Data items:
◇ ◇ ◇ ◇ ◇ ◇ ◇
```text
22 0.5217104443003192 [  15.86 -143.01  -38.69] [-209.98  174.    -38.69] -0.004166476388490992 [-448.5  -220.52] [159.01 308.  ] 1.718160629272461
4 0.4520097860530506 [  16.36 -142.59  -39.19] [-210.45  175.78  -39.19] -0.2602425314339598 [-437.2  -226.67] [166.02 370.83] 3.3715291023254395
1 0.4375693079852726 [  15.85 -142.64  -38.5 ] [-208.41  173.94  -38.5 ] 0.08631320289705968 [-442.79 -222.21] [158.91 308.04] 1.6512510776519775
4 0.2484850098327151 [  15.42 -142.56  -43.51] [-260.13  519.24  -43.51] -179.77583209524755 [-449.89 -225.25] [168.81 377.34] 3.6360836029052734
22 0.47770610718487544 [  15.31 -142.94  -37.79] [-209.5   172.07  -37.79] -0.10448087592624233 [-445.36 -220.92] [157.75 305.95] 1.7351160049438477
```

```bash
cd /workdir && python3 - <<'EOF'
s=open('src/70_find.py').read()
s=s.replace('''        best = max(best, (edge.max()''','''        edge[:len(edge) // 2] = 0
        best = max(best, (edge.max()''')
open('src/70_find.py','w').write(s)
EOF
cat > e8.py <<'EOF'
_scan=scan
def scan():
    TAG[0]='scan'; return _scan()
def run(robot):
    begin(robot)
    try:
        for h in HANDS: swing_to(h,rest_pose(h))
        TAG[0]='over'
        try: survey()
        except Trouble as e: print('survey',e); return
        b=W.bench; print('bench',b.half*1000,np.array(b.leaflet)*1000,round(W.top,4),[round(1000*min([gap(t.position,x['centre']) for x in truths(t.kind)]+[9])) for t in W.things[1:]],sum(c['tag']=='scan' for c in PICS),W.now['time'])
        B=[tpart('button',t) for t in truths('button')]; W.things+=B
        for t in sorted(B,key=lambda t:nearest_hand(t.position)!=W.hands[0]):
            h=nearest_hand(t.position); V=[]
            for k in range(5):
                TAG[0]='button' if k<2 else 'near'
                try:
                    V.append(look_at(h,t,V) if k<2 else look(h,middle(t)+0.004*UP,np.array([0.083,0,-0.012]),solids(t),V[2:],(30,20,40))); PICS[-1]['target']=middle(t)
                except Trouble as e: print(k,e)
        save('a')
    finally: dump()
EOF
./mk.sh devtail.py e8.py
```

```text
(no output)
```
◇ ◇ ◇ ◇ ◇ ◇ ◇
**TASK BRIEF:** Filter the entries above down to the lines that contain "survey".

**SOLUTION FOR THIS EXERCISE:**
        try: survey()
        except Trouble as e: print('survey',e); return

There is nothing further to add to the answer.